Il fuoco che mantenete acceso sulla morte di David Rossi per voi sembra quasi rispondere ad un bisogno identitario, un elemento aggregativo del vostro gruppo. Secondo lei risalire la china della verità sull’omicidio Rossi potrà anche portare a conoscere dinamiche finanziarie del Monte che fino ad oggi sono rimaste in ombra, o la verità su Rossi sarebbe stata insabbiata solo per coprire i “festini”?

«Nessun fatto identitario, semplicemente una questione di giustizia: non ci piace che quattro sicari possano andare impunemente in giro ad ammazzare la gente nella nostra città. Inoltre fare  luce sulla morte di Rossi vuol dire per noi far venire fuori le dinamiche che hanno portato all’azzeramento della Banca, e magari riuscire a riportare a casa qualcosa dell’immenso patrimonio di cui siamo stati alleggeriti. In tal senso, tanto di cappello al lavoro dell’Avv. Falaschi. I festini, a mio parere, sembrano il classico depistaggio».

Le sorti di Siena sono state storicamente legate alla Monte dei Paschi. Oggi che la banca vive il declino come può la città smarcarsi dall’aspirale negativo in cui rischia di essere risucchiata, e ritrovare slancio?

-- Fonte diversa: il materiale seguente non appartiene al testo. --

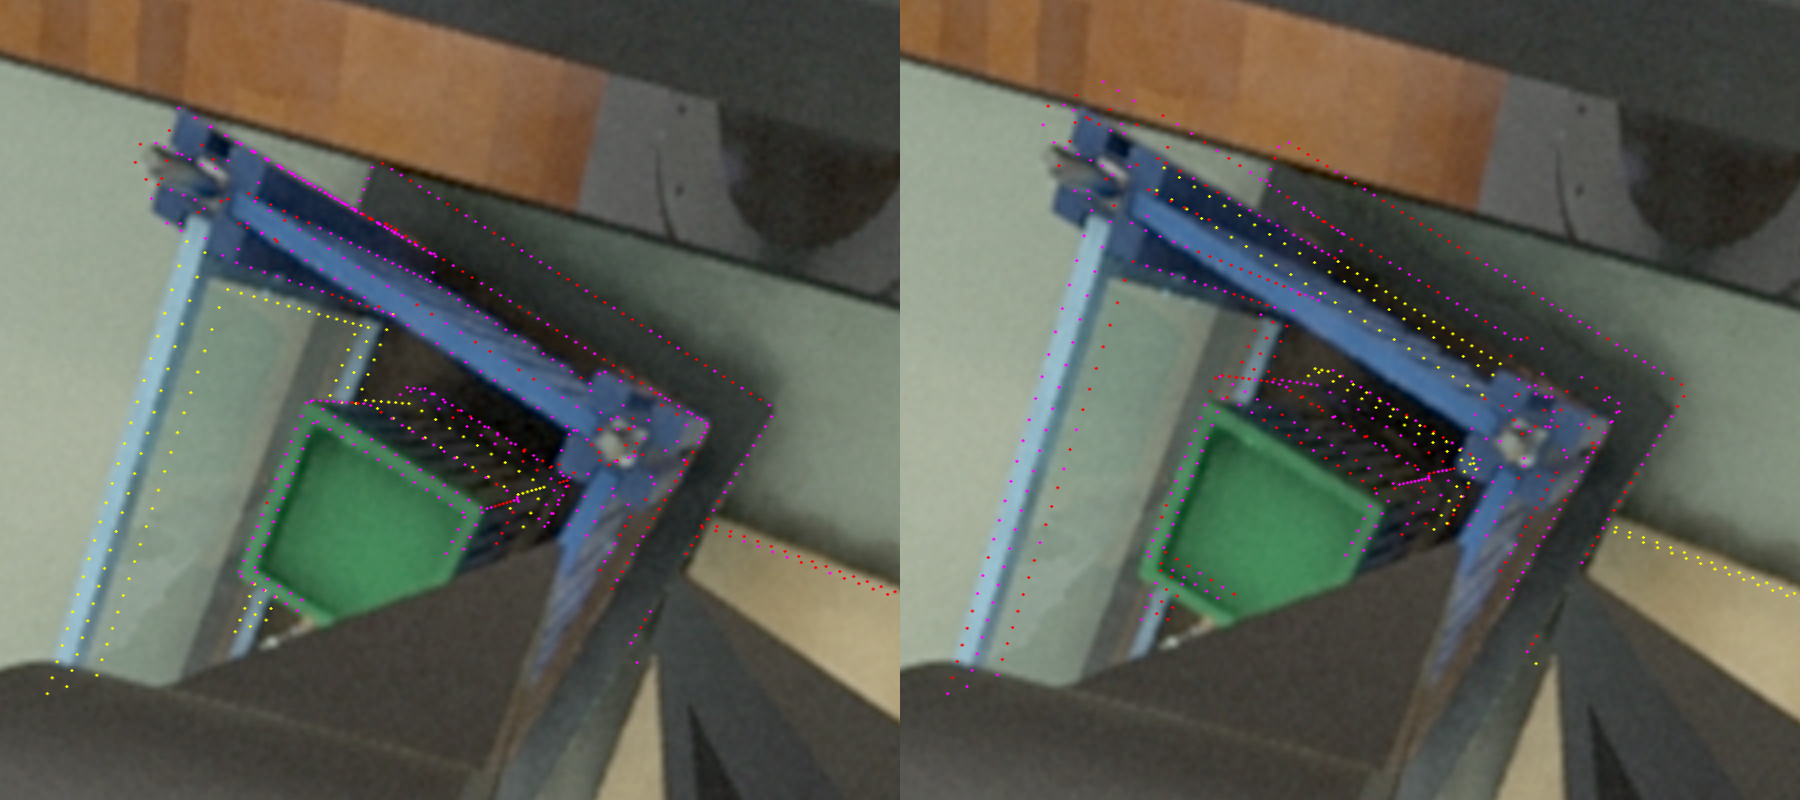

«Mandando a casa gli autori del disastro e ripartendo con persone, forze e idee nuove. Senza un fortissimo ricambio dei gruppi dirigenti ogni slancio sarà velleitario. La città ha le risorse umane e materiali per risollevarsi, ne siamo certi: deve solo scrollarsi di dosso il regime. La “peste rossa” si cura con una semplice X sulla scheda elettorale».

Soffre di più il centro storico o la periferia.

«In maniera diversa, entrambi. Il centro per li degrado causato dalla mancanza di residenti, la periferia per situazioni di degrado inaccettabili per una città che per ani ha goduto di elargizioni milionarie. Ma è un discorso complesso, incomprimibile in una breve intervista».

La città e il suo territorio.

«Anche in questo caso è un discorso complesso, incomprimibile in una breve intervista. Noi crediamo nell’opportunità del nuovo Piano Regolatore (che ora sia chiama Piano Operativo) a patto che ne vengano completamente riveduti gli indirizzi e le motivazioni. E’ essenziale ripartire dai grandi edifici vuoti e dalle aree inutilizzate, è un immenso giacimento di occasioni perdute che potrebbero diventare la nostra nuova ricchezza. A patto che siano altri amministratori a maneggiarla, s’intende».

Quali sono le istanze su cui puntare.

«Dirlo in poche righe è frustrante. I punti fondamentali sono cinque: democrazia trasparenza e meritocrazia; ristrutturazione della Fondazione Mps; sicurezza, innovazione e salute; urbanistica mobilità e turismo; acqua pubblica e gestione rifiuti».

Che progetti avete per la città? Come il Cinquestelle può (da solo) risollevare il cammino dei senesi?

«Il M5S non può da solo compiere questo compito, può indicarne le linee di sviluppo, ma è necessario coinvolgere la parte sana della città, quella che magari è stata esclusa nel periodo più buio del regime. Il nostro slogan è sovrani, non sudditi».

Per lei cos’è il Buon Governo? Buon Governo e Movimento sono compatibili?

«Se penso al gruppo di Siena, a come ha lavorato per la città in questi 11 anni, in un contesto difficile e corrosivo, posso affermare che non solo sono compatibili, sono la stessa cosa».